J’ai annulé ma session de cours de yoga prénataux. J’étais très déçue, mais ne sachant pas à quel moment je serai assez en forme pour pratiquer un sport, c’était plus sage. Au lieu de me faire rembourser, je me suis inscrite avec Jonathan à l’atelier de yoga prénatal de couple. J’ai bien hâte d’essayer ça. Jonathan avait l’air content de participer à l’activité!

Aussi, nous sommes allés à notre premier cours prénatal lundi passé. Nous étions une bonne quinzaine de couples et ça m’a fait tout drôle de voir autant de femmes enceintes à la même place, au même moment. Je pense que c’est la première fois que je voyais autant de bédaines d’un coup!
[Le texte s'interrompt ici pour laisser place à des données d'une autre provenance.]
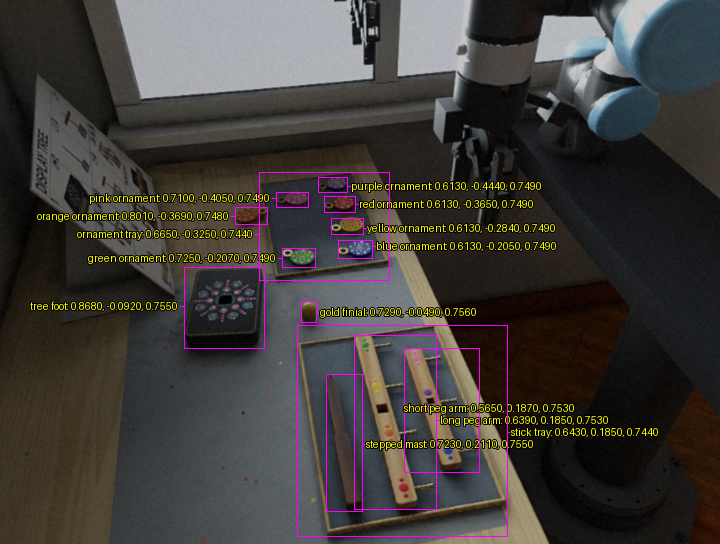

Étant donné que nous sommes au CLSC du Plateau, le cours était le même que celui auquel j’avais assisté avec Phébée en 2007, alors qu’elle était enceinte d’Arnaud. Je l’avais accompagnée en tant que future marraine. Même contenu, mais une expérience complètement différente d’il y a deux ans. Quand c’est toi qui porte le bébé, tu te sens pas mal plus impliquée… n’est-ce pas…

Le cours portait sur l’accouchement et ses différentes étapes. Tout allait bien jusqu’à ce que je vois les trois vidéos d’accouchement. Pourtant, je les avais déjà vus… C’est comme si je n’étais pas prête à aborder le sujet. Comme si je n’avais pas encore intégré cette partie de la job. Depuis quelques semaines, j’ai intégré le fait que je vais être mère pour toujours, j’accepte que ma vie va changer, je m’imagine très bien vivre avec un enfant. Mais j’étais pas encore rendue à l’accouchement.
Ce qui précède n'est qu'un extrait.